I’d been there for almost two hours at that point. The four staff members took turns discussing what to do inside the room and then in pairs outside the room. Finally the four of them came back into the room and I heard the nurse say, “Should we send him back to his unit and see how he does or should we call an ambulance?” How could those two extremes be the choices in her head? If calling an ambulance was one of the choices, then shouldn’t the other be monitoring me at medical? Was she seriously considering sending me back to my unit? Thoughts began racing through my head. My body was telling me that if I went back to my unit, that would be the end. Then my mind went to the last card I had left to play: I could hurt myself. Inmates know that if you can’t get medical help, if you inflict enough damage to your own body where you require outside medical attention, they have no choice but to take you to an outside hospital. Prison guards and staff don’t like it when someone dies in the prison because it means an investigation. There have been many instances where an inmate was already dead in the unit and the staff called an ambulance — afterwards reporting that the inmate died in the ambulance. Anything to avoid the paperwork and scrutiny.

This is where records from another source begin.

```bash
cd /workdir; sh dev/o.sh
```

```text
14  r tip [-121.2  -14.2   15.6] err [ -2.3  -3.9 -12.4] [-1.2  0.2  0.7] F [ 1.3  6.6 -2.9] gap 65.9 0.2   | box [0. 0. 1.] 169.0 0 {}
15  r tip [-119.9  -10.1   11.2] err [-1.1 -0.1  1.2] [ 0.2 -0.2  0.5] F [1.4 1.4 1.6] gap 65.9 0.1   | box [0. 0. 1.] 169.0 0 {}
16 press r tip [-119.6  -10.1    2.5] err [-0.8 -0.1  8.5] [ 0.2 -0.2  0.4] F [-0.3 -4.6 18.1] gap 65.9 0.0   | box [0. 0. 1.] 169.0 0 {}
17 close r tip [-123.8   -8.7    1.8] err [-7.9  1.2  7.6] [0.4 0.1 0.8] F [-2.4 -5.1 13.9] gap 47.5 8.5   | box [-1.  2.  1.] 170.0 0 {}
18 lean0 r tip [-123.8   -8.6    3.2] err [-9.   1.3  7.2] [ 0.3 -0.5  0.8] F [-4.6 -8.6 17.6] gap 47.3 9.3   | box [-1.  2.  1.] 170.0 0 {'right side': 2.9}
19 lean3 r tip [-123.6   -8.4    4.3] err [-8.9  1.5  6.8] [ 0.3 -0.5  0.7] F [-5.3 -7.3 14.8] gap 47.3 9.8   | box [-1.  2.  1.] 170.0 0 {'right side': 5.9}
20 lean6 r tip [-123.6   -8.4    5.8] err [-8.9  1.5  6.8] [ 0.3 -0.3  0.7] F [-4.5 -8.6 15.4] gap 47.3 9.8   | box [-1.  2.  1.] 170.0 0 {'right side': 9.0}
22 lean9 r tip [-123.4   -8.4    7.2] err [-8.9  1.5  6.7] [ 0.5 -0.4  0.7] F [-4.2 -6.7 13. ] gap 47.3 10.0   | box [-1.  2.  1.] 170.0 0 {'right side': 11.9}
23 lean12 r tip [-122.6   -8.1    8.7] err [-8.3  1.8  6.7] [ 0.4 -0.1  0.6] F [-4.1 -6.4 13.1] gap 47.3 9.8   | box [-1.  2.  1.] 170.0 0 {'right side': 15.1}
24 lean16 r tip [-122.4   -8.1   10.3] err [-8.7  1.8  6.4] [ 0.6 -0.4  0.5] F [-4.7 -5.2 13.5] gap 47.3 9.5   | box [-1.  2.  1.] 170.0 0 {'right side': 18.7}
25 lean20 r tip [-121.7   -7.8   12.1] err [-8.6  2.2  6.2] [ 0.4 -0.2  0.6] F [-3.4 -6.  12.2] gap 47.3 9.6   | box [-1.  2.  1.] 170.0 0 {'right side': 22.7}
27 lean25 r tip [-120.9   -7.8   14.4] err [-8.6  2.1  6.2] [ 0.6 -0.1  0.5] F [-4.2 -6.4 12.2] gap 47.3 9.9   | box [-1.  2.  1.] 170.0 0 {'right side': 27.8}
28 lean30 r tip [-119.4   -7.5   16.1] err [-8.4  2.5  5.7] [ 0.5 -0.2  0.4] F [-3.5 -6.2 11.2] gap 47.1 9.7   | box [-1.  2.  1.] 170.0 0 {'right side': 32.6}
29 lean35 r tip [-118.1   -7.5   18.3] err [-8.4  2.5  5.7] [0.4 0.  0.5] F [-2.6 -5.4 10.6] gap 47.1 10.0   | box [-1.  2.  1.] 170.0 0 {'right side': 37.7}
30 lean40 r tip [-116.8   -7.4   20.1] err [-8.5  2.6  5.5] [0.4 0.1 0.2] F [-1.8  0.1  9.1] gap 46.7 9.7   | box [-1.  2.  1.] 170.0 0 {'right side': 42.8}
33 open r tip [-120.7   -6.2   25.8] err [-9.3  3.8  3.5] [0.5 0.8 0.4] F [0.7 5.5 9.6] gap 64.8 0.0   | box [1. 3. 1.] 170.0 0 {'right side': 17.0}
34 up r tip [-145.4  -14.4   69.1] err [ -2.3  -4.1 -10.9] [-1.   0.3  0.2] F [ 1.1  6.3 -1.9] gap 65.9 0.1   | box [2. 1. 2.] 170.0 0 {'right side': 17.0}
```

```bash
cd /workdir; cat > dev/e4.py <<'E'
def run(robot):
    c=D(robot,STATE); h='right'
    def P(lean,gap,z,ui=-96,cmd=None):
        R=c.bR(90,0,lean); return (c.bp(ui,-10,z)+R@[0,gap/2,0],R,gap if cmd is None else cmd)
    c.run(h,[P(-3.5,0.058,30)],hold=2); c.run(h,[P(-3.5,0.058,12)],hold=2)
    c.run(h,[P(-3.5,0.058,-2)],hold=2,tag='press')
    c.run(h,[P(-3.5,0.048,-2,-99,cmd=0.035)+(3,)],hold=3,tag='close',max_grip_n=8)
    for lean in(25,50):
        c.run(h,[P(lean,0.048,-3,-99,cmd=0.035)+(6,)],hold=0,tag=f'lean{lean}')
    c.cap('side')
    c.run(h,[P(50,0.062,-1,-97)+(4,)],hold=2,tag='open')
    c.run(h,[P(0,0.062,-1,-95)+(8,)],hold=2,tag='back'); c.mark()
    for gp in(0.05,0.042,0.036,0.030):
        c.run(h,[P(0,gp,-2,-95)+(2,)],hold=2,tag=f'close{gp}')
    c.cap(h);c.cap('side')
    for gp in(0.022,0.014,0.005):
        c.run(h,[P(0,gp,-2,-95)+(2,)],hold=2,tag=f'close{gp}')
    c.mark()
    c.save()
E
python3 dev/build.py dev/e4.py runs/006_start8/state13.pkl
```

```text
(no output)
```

I started to look around the room. Perhaps if I acted quickly enough, I could stand on the medical table and jump off head first into the floor. That would probably do enough damage. But it could also do too much damage. What if I seriously injured my neck or spine and became paralyzed? Or what if I fractured my skull? I went back to scanning the room for other possible solutions. I thought about the waiting room. There was a glass door that wasn’t barred like the rest of the doors. I could try to run through it or try to punch through it. Once shattered, I could run my arms along the jagged glass to slice open all the veins on my arms. I can’t tell you how fucked up it feels when you get to the desperate point of planning how to seriously hurt yourself so that you can get help. It’s the despair of knowing you’ve tried everything, but still have the will to survive and that the only way to do that is to risk dying in some other way.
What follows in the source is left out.